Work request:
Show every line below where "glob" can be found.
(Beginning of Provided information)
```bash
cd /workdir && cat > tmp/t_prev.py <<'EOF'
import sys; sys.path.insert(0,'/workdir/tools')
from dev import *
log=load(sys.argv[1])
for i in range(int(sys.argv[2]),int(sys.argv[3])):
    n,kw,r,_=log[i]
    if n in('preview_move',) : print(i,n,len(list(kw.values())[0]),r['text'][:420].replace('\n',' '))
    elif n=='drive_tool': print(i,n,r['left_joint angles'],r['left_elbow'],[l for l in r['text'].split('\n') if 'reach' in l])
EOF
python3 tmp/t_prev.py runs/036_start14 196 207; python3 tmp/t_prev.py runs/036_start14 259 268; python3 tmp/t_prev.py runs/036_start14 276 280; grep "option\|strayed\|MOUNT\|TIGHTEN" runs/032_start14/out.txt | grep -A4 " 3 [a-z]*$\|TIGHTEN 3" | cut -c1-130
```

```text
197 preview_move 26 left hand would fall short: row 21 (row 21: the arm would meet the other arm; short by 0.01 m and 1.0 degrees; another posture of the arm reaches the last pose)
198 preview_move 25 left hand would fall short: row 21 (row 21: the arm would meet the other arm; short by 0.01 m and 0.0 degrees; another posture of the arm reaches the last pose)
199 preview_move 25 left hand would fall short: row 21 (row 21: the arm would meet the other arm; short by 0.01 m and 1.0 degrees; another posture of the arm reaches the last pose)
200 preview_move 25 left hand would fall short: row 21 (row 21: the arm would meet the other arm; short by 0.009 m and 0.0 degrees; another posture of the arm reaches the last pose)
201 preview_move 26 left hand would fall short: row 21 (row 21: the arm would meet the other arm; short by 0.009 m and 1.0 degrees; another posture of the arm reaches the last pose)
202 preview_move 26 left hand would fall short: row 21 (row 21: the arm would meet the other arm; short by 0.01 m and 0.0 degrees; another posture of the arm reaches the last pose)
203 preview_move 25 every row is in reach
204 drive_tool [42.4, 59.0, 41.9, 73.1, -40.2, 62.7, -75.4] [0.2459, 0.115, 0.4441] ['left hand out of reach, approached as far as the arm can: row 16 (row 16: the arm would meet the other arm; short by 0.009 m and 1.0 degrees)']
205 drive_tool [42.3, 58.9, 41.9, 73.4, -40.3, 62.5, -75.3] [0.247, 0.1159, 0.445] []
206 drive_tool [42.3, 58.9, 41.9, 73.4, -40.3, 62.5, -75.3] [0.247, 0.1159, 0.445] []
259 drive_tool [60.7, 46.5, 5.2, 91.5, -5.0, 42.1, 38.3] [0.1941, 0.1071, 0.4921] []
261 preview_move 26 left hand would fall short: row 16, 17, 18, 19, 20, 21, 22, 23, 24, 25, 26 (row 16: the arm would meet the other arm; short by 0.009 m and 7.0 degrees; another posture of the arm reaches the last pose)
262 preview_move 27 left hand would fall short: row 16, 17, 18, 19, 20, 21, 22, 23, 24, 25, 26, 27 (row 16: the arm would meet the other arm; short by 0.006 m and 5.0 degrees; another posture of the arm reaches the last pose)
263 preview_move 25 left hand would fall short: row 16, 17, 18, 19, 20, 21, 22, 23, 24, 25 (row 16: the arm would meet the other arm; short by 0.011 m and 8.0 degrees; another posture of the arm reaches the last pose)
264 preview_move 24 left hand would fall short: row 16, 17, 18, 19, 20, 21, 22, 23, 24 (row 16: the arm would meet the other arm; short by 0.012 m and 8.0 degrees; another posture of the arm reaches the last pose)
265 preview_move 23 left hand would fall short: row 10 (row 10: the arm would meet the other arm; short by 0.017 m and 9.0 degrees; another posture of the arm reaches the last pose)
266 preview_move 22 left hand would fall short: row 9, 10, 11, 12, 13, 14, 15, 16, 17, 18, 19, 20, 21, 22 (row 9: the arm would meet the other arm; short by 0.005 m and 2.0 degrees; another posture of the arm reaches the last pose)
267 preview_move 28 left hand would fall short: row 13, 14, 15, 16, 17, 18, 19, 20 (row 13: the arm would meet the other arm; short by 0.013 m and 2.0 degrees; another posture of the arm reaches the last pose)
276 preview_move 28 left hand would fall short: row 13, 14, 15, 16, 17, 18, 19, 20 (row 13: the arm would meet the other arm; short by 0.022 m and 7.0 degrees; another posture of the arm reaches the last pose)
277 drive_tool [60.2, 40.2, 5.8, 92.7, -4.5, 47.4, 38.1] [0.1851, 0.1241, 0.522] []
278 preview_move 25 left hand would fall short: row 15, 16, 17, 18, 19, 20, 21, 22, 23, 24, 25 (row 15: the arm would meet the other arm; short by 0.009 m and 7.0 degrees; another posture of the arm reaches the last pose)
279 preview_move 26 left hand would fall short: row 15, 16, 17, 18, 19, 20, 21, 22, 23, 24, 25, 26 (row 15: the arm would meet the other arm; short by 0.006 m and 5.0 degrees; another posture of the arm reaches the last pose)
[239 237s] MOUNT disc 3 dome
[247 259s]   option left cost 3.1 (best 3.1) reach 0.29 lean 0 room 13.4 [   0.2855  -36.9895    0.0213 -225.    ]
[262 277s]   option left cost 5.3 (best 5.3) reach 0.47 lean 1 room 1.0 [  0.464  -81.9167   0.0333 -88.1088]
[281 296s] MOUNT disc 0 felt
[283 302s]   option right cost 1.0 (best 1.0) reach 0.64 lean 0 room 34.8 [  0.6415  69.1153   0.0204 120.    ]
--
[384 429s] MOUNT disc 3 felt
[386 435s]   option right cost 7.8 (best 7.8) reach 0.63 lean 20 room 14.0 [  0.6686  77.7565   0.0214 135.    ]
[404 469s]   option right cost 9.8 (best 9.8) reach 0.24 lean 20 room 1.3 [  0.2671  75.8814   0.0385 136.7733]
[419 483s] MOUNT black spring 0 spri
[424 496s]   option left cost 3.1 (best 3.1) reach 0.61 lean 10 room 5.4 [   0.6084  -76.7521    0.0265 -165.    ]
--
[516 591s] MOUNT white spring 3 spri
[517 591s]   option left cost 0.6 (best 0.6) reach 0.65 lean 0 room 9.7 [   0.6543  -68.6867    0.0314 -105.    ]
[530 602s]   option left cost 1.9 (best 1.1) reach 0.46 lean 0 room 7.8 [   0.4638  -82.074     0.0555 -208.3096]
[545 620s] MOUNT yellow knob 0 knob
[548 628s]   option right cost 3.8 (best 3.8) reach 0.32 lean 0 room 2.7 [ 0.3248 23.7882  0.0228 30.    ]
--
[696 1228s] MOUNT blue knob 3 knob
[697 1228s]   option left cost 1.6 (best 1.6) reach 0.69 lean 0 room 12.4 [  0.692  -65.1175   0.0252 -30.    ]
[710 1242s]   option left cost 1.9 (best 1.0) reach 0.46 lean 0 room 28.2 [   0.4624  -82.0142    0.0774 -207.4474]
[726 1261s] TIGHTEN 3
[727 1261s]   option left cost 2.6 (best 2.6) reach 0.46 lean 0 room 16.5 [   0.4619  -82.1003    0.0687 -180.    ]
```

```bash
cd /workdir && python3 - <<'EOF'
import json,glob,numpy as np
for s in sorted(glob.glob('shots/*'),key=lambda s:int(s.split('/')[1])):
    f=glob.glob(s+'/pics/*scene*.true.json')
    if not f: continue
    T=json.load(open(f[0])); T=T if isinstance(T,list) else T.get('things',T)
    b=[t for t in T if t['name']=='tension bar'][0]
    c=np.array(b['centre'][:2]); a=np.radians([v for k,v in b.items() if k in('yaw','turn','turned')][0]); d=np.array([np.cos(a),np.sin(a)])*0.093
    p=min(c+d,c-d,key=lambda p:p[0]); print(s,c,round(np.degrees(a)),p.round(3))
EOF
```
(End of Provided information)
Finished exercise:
import json,glob,numpy as np
for s in sorted(glob.glob('shots/*'),key=lambda s:int(s.split('/')[1])):
    f=glob.glob(s+'/pics/*scene*.true.json')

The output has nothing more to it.